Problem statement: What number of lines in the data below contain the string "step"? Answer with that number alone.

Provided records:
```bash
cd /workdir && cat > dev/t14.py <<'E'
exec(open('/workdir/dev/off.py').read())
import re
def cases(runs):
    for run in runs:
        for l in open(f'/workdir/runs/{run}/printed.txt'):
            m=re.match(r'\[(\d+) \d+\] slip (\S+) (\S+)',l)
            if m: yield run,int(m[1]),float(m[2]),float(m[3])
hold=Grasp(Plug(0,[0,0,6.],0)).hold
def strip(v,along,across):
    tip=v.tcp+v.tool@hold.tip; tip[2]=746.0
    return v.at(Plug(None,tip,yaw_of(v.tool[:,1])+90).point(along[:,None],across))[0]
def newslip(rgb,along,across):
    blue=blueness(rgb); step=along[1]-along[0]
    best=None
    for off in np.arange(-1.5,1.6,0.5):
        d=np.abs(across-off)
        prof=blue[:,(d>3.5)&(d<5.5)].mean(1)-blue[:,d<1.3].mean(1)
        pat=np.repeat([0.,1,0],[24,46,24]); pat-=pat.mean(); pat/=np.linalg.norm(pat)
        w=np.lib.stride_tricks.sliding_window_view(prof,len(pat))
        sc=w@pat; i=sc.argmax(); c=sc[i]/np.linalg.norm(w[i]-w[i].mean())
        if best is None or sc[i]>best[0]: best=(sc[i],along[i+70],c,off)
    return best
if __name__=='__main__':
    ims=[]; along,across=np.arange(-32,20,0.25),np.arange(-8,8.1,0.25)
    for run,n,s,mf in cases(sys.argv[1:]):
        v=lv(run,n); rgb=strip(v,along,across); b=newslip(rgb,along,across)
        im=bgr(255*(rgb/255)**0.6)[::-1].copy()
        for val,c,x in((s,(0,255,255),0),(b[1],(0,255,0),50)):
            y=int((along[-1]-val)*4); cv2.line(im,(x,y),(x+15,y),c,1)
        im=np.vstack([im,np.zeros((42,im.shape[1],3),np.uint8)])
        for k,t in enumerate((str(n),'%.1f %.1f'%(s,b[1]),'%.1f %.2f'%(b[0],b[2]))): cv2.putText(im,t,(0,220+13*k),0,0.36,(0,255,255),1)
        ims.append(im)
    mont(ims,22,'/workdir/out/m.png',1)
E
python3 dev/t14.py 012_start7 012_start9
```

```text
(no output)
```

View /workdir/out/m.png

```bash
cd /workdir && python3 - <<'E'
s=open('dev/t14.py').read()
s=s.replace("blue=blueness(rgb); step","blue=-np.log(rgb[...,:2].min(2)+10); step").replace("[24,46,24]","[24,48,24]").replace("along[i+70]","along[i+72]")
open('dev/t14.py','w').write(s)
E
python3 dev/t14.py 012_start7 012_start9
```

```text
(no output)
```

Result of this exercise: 2